Le gouvernement indien a allègrement ignoré le fait qu’Israël est un État qui soutient le terrorisme. L’optique compte en politique et dans les affaires internationales, et à l’heure où les références de l’Inde sont scrutées par l’Occident, il est doublement important que l’Inde soit prudente dans ses paroles et son comportement. Un vieux dicton dit : “Montre-moi tes amis et je te montrerai ton avenir“. Si l’intention est de voler sur les ailes du lobby israélien en Amérique du Nord – ou d’attirer l’attention de Biden – elle est pour le moins naïve.
Enfin, l’Inde devrait savoir qu’en dernière analyse, les péchés sont oubliés et pardonnés lorsqu’un mouvement politique qui aurait pu avoir recours à la violence dans sa boîte à outils obtient le soutien massif des masses. C’est d’ailleurs ainsi que les choses devraient se passer. À cette aune, le Hamas a passé l’épreuve décisive il y a des décennies, bien avant que le BJP ne forme un gouvernement en 2014.
Le Hamas est aujourd’hui le leader incontesté des aspirations palestiniennes, dépassant de la tête et des épaules ses homologues, et il est un interlocuteur privilégié des puissances régionales. Il dispose même d’un bureau de représentation à Moscou. Il est clair que la réaction indienne, qui tend à considérer l’évolution actuelle comme un événement terroriste “isolé“, est anachronique.

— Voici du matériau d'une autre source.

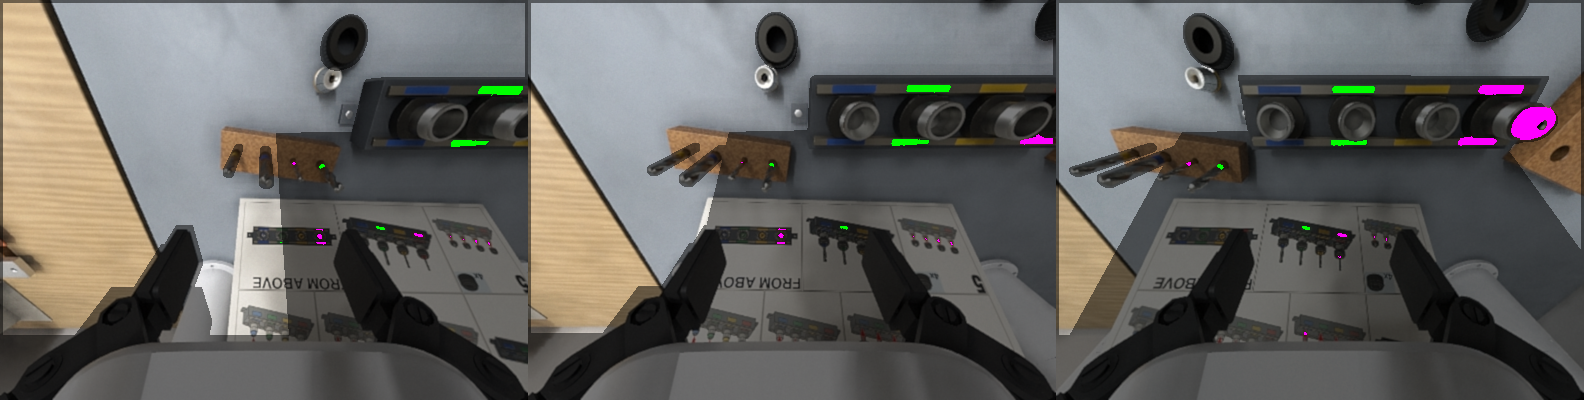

Un règlement palestinien durable devra être inclusif et inclure le Hamas après l’audace et l’espoir dont il a fait preuve. La direction du BJP devrait apprendre à ses dirigeants provinciaux, qui ont une vision étroite des affaires internationales, que l’islamisme ne doit pas être assimilé au terrorisme dans le monde, en particulier à la politique des Frères musulmans à laquelle appartient le Hamas.